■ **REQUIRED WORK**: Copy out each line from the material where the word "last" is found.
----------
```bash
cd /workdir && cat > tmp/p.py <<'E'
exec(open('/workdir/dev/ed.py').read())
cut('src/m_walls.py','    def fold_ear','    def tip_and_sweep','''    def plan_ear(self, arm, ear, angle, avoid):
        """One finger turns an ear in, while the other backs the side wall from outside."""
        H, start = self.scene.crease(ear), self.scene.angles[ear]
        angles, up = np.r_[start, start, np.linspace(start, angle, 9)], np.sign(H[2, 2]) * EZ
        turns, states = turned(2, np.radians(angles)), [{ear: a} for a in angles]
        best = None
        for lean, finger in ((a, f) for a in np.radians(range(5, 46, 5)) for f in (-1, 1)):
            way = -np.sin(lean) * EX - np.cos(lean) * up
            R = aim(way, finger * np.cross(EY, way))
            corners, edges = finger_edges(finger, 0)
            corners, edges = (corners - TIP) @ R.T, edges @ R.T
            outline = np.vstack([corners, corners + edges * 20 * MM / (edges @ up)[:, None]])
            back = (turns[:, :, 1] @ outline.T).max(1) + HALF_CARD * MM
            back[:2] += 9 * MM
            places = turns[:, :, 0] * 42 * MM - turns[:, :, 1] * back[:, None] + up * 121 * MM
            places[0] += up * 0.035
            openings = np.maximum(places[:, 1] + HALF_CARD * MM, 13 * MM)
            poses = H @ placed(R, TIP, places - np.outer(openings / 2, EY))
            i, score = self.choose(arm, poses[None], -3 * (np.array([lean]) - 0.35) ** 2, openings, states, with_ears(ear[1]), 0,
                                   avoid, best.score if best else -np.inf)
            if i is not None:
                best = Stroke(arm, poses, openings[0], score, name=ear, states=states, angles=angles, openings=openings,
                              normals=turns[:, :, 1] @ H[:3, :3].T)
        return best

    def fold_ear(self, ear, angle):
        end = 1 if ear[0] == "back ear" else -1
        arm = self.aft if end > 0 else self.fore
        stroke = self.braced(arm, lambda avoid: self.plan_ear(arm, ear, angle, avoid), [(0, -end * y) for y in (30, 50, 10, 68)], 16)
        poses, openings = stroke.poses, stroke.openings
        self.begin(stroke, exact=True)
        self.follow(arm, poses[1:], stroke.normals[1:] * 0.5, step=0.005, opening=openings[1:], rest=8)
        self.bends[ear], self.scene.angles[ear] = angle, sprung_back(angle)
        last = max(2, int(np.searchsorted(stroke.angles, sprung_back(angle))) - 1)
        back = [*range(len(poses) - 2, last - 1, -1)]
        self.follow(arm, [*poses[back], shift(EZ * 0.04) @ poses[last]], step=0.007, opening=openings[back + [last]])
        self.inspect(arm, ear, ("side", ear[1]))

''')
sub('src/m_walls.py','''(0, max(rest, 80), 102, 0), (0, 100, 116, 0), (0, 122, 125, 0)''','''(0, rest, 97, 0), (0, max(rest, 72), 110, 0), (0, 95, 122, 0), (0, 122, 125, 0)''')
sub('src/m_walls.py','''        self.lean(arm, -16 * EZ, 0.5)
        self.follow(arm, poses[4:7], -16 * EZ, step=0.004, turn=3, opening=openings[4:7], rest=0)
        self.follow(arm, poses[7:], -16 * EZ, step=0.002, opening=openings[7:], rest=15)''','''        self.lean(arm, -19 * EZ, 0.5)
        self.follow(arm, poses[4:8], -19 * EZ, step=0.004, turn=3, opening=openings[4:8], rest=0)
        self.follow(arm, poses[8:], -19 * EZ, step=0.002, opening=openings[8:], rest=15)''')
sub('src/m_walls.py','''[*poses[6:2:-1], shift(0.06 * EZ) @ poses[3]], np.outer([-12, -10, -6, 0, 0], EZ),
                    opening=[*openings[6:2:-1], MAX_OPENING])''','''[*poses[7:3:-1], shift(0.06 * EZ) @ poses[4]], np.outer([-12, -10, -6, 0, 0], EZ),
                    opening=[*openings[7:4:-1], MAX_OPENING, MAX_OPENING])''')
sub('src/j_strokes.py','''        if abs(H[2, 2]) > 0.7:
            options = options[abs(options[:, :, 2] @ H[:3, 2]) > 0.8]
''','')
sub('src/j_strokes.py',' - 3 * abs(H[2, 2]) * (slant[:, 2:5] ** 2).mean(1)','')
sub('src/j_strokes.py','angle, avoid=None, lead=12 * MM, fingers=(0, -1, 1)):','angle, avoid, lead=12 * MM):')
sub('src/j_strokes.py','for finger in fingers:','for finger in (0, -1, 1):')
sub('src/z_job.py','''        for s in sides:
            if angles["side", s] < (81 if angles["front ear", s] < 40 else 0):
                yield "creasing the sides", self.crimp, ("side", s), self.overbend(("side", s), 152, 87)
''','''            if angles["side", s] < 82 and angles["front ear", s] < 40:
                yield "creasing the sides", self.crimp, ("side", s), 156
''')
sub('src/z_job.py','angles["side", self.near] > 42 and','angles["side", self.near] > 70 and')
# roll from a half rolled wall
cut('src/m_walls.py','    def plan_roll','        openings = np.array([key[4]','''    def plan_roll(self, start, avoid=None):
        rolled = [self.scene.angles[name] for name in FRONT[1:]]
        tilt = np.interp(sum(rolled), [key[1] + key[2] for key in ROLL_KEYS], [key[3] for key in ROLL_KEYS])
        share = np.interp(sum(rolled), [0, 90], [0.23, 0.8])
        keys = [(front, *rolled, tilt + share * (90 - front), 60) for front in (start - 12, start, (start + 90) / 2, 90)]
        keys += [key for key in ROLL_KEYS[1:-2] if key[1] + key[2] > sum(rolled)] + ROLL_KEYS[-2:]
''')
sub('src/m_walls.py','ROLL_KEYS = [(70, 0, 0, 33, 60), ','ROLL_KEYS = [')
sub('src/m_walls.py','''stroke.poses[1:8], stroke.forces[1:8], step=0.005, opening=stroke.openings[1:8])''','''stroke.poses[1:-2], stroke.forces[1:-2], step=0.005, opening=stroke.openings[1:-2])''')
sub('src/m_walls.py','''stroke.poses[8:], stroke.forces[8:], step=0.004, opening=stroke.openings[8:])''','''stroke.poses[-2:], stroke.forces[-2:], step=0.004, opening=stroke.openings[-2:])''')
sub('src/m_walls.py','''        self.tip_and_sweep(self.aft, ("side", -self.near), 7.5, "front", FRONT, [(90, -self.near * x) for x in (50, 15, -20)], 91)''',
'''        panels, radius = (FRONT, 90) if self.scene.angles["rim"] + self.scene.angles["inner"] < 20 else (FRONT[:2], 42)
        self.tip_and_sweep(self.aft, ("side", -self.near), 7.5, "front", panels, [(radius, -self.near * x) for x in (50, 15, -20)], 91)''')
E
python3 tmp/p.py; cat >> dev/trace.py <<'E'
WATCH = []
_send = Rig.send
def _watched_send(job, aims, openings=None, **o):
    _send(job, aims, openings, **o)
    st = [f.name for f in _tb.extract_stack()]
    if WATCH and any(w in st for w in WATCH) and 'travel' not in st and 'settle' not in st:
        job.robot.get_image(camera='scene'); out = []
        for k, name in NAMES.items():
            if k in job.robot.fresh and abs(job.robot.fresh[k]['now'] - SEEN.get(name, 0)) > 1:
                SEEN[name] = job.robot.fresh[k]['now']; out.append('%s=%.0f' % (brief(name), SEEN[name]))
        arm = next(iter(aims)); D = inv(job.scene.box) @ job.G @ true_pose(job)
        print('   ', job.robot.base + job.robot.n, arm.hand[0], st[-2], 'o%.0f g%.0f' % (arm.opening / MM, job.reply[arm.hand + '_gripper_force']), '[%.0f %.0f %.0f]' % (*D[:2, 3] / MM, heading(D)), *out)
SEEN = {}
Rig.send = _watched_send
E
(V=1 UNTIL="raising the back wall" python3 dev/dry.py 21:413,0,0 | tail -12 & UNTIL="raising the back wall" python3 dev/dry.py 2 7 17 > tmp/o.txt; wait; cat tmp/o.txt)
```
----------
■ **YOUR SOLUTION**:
        last = max(2, int(np.searchsorted(stroke.angles, sprung_back(angle))) - 1)
        back = [*range(len(poses) - 2, last - 1, -1)]
        self.follow(arm, [*poses[back], shift(EZ * 0.04) @ poses[last]], step=0.007, opening=openings[back + [last]])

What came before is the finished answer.